Some embassy colleagues found Rocha arrogant but good company. Lindwall recalled Rocha as “aloof and a fancy dresser—carefully tailored suits, a handkerchief sticking out of his suit coat pockets, expensive ties, cuff links. I thought it was a bit over the top for Honduras, but most of us chalked it up to his being a ladies’ man.”

Others recall him as ambitious and eager to advance his career. “I just thought he was an aggressive climber. And I didn’t trust him, but not because I thought he was working for anybody else,” said John Penfold, the embassy’s deputy chief of mission.

Negroponte was impressed by Rocha’s pluck but also wondered where it came from. “I always thought he was a bit of an odd duck,” Negroponte told the Journal.

Briggs recalls Rocha coming to see him one day on a personal matter. He told Briggs his marriage was ending. “He got all teary and very emotional. It was affecting his work, and he was miserable,” said Briggs.

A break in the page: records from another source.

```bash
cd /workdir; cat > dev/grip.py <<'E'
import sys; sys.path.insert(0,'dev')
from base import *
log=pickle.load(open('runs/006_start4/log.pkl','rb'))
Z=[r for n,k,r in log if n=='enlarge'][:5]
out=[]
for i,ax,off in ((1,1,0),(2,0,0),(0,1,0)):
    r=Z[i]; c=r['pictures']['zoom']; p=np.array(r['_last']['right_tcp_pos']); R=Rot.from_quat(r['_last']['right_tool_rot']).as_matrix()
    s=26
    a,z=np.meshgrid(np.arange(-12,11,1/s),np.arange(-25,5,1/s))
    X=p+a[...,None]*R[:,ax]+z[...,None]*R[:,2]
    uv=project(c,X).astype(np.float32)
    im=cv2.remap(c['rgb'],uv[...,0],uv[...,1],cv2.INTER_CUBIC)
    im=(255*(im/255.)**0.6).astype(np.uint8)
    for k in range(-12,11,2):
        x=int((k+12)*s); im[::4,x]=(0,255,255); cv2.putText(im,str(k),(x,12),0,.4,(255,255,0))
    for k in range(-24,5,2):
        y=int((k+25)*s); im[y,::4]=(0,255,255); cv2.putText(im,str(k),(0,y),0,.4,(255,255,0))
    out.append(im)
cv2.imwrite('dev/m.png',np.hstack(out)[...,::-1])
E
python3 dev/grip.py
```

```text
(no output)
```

“I bucked him up and told him, ‘You are a great officer, you’ve got to get over this, and we’ll give you some slack,’” the ambassador said.

A Swift Kick to the Gut

When Rocha was departing post, Briggs hosted a farewell party for him in the Front Office. “Briggs was not one to lavish praise on anyone, but he talked about Rocha as if he was the embodiment of every virtue and skill a young diplomat could ever hope to aspire to,” Lindwall recalled. “I had never heard an ambassador speak so effusively of a staff member. I took it for granted that Rocha must have been one of the best of the best,” he added.

News of Rocha’s December 2023 arrest spread quickly among his old colleagues. “We all feel like we have received a swift kick to the gut,” Amb. Briggs told this reporter. “My colleagues and I have racked our brains about what he did,” he said, adding, “Manuel was the antithesis of a Cuban revolutionary.”

David C. Adams is an award-winning freelance reporter for The New York Times and other publications. He is also the Caribbean correspondent for the Committee to Protect Journalists. In the 1980s, Adams covered the civil wars in Central America and lived in Honduras between 1987 and 1988, where he coincided with Manuel Rocha.